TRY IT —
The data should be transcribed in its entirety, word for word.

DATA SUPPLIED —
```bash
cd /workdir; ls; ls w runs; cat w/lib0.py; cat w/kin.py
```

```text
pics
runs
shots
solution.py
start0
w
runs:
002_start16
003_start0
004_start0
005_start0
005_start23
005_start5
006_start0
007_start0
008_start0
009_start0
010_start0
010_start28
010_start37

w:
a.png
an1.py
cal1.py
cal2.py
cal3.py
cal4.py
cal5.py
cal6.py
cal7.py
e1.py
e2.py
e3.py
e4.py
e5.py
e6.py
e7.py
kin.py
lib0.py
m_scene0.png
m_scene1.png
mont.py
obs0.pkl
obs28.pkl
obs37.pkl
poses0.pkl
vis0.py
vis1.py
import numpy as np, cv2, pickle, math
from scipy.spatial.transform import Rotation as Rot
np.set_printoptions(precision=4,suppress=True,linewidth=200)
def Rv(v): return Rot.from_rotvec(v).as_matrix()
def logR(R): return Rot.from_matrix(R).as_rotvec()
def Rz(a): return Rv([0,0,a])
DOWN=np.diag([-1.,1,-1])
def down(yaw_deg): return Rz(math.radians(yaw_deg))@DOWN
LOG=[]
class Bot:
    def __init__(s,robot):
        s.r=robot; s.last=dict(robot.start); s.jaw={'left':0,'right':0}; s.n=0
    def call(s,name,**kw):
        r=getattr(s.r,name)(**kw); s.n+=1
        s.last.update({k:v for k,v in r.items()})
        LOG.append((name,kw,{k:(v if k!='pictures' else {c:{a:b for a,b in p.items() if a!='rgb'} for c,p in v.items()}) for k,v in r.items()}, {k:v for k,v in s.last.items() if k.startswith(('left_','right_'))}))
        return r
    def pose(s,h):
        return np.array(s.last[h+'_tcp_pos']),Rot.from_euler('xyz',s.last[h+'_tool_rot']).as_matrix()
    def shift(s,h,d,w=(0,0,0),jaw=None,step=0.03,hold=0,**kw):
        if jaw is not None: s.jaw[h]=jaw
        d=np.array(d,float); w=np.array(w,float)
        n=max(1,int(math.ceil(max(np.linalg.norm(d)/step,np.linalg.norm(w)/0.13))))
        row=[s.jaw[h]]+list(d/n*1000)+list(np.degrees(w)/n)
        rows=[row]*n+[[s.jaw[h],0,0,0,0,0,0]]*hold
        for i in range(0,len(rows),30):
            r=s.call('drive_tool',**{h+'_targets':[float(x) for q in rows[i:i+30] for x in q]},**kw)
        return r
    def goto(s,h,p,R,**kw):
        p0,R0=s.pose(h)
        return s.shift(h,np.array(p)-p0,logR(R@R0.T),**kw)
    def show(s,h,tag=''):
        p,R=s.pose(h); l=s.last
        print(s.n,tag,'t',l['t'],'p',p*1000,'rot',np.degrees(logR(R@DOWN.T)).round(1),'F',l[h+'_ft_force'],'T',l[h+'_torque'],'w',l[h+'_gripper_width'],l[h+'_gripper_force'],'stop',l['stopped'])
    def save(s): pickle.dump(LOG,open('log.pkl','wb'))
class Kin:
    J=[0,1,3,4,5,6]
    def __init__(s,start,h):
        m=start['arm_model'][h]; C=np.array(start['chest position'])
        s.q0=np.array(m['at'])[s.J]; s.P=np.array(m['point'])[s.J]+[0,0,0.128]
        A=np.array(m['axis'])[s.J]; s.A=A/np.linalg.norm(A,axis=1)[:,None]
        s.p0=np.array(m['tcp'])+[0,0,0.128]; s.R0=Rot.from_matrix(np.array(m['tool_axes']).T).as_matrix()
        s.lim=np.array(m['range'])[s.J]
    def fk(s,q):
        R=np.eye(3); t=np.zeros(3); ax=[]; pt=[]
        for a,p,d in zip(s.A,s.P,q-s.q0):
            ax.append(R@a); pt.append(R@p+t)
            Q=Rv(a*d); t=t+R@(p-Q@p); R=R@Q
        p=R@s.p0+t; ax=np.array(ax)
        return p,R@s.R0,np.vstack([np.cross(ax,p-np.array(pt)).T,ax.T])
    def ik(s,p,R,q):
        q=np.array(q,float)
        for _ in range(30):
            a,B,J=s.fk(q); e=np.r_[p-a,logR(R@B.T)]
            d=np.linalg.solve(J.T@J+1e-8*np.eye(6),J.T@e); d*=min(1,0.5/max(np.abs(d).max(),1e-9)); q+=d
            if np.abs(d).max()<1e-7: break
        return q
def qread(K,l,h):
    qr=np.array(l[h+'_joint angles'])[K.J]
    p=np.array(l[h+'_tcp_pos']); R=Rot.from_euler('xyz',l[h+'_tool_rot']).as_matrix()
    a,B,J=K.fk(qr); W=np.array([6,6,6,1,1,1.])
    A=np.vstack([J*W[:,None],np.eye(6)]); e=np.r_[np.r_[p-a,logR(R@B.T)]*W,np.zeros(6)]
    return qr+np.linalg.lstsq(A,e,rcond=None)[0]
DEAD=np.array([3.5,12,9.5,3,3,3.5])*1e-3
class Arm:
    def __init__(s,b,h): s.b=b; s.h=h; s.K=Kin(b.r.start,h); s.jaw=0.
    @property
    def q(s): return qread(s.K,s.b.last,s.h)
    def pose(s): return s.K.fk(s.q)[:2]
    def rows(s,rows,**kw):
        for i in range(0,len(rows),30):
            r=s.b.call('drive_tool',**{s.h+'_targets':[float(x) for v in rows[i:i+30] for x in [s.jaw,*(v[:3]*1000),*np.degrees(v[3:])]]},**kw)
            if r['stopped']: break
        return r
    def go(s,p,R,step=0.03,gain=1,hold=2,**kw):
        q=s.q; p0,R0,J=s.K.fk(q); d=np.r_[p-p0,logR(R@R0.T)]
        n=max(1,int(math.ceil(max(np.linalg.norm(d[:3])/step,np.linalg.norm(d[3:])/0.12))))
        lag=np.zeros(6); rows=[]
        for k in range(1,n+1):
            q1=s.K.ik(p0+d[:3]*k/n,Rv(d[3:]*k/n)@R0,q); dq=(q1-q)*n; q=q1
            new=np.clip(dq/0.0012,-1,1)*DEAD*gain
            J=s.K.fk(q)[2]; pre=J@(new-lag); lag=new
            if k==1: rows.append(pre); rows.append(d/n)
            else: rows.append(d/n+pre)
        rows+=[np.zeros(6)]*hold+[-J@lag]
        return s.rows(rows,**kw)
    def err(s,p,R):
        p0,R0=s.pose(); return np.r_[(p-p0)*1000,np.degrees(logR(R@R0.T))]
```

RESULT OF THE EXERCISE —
```bash
cd /workdir; ls; ls w runs; cat w/lib0.py; cat w/kin.py
```

```text
pics
runs
shots
solution.py
start0
w
runs:
002_start16
003_start0
004_start0
005_start0
005_start23
005_start5
006_start0
007_start0
008_start0
009_start0
010_start0
010_start28
010_start37

w:
a.png
an1.py
cal1.py
cal2.py
cal3.py
cal4.py
cal5.py
cal6.py
cal7.py
e1.py
e2.py
e3.py
e4.py
e5.py
e6.py
e7.py
kin.py
lib0.py
m_scene0.png
m_scene1.png
mont.py
obs0.pkl
obs28.pkl
obs37.pkl
poses0.pkl
vis0.py
vis1.py
import numpy as np, cv2, pickle, math
from scipy.spatial.transform import Rotation as Rot
np.set_printoptions(precision=4,suppress=True,linewidth=200)
def Rv(v): return Rot.from_rotvec(v).as_matrix()
def logR(R): return Rot.from_matrix(R).as_rotvec()
def Rz(a): return Rv([0,0,a])
DOWN=np.diag([-1.,1,-1])
def down(yaw_deg): return Rz(math.radians(yaw_deg))@DOWN
LOG=[]
class Bot:
    def __init__(s,robot):
        s.r=robot; s.last=dict(robot.start); s.jaw={'left':0,'right':0}; s.n=0
    def call(s,name,**kw):
        r=getattr(s.r,name)(**kw); s.n+=1
        s.last.update({k:v for k,v in r.items()})
        LOG.append((name,kw,{k:(v if k!='pictures' else {c:{a:b for a,b in p.items() if a!='rgb'} for c,p in v.items()}) for k,v in r.items()}, {k:v for k,v in s.last.items() if k.startswith(('left_','right_'))}))
        return r
    def pose(s,h):
        return np.array(s.last[h+'_tcp_pos']),Rot.from_euler('xyz',s.last[h+'_tool_rot']).as_matrix()
    def shift(s,h,d,w=(0,0,0),jaw=None,step=0.03,hold=0,**kw):
        if jaw is not None: s.jaw[h]=jaw
        d=np.array(d,float); w=np.array(w,float)
        n=max(1,int(math.ceil(max(np.linalg.norm(d)/step,np.linalg.norm(w)/0.13))))
        row=[s.jaw[h]]+list(d/n*1000)+list(np.degrees(w)/n)
        rows=[row]*n+[[s.jaw[h],0,0,0,0,0,0]]*hold
        for i in range(0,len(rows),30):
            r=s.call('drive_tool',**{h+'_targets':[float(x) for q in rows[i:i+30] for x in q]},**kw)
        return r
    def goto(s,h,p,R,**kw):
        p0,R0=s.pose(h)
        return s.shift(h,np.array(p)-p0,logR(R@R0.T),**kw)
    def show(s,h,tag=''):
        p,R=s.pose(h); l=s.last
        print(s.n,tag,'t',l['t'],'p',p*1000,'rot',np.degrees(logR(R@DOWN.T)).round(1),'F',l[h+'_ft_force'],'T',l[h+'_torque'],'w',l[h+'_gripper_width'],l[h+'_gripper_force'],'stop',l['stopped'])
    def save(s): pickle.dump(LOG,open('log.pkl','wb'))
class Kin:
    J=[0,1,3,4,5,6]
    def __init__(s,start,h):
        m=start['arm_model'][h]; C=np.array(start['chest position'])
        s.q0=np.array(m['at'])[s.J]; s.P=np.array(m['point'])[s.J]+[0,0,0.128]
        A=np.array(m['axis'])[s.J]; s.A=A/np.linalg.norm(A,axis=1)[:,None]
        s.p0=np.array(m['tcp'])+[0,0,0.128]; s.R0=Rot.from_matrix(np.array(m['tool_axes']).T).as_matrix()
        s.lim=np.array(m['range'])[s.J]
    def fk(s,q):
        R=np.eye(3); t=np.zeros(3); ax=[]; pt=[]
        for a,p,d in zip(s.A,s.P,q-s.q0):
            ax.append(R@a); pt.append(R@p+t)
            Q=Rv(a*d); t=t+R@(p-Q@p); R=R@Q
        p=R@s.p0+t; ax=np.array(ax)
        return p,R@s.R0,np.vstack([np.cross(ax,p-np.array(pt)).T,ax.T])
    def ik(s,p,R,q):
        q=np.array(q,float)
        for _ in range(30):
            a,B,J=s.fk(q); e=np.r_[p-a,logR(R@B.T)]
            d=np.linalg.solve(J.T@J+1e-8*np.eye(6),J.T@e); d*=min(1,0.5/max(np.abs(d).max(),1e-9)); q+=d
            if np.abs(d).max()<1e-7: break
        return q
def qread(K,l,h):
    qr=np.array(l[h+'_joint angles'])[K.J]
    p=np.array(l[h+'_tcp_pos']); R=Rot.from_euler('xyz',l[h+'_tool_rot']).as_matrix()
    a,B,J=K.fk(qr); W=np.array([6,6,6,1,1,1.])
    A=np.vstack([J*W[:,None],np.eye(6)]); e=np.r_[np.r_[p-a,logR(R@B.T)]*W,np.zeros(6)]
    return qr+np.linalg.lstsq(A,e,rcond=None)[0]
DEAD=np.array([3.5,12,9.5,3,3,3.5])*1e-3
class Arm:
    def __init__(s,b,h): s.b=b; s.h=h; s.K=Kin(b.r.start,h); s.jaw=0.
    @property
    def q(s): return qread(s.K,s.b.last,s.h)
    def pose(s): return s.K.fk(s.q)[:2]
    def rows(s,rows,**kw):
        for i in range(0,len(rows),30):
            r=s.b.call('drive_tool',**{s.h+'_targets':[float(x) for v in rows[i:i+30] for x in [s.jaw,*(v[:3]*1000),*np.degrees(v[3:])]]},**kw)
            if r['stopped']: break
        return r
    def go(s,p,R,step=0.03,gain=1,hold=2,**kw):
        q=s.q; p0,R0,J=s.K.fk(q); d=np.r_[p-p0,logR(R@R0.T)]
        n=max(1,int(math.ceil(max(np.linalg.norm(d[:3])/step,np.linalg.norm(d[3:])/0.12))))
        lag=np.zeros(6); rows=[]
        for k in range(1,n+1):
            q1=s.K.ik(p0+d[:3]*k/n,Rv(d[3:]*k/n)@R0,q); dq=(q1-q)*n; q=q1
            new=np.clip(dq/0.0012,-1,1)*DEAD*gain
            J=s.K.fk(q)[2]; pre=J@(new-lag); lag=new
            if k==1: rows.append(pre); rows.append(d/n)
            else: rows.append(d/n+pre)
        rows+=[np.zeros(6)]*hold+[-J@lag]
        return s.rows(rows,**kw)
    def err(s,p,R):
        p0,R0=s.pose(); return np.r_[(p-p0)*1000,np.degrees(logR(R@R0.T))]
```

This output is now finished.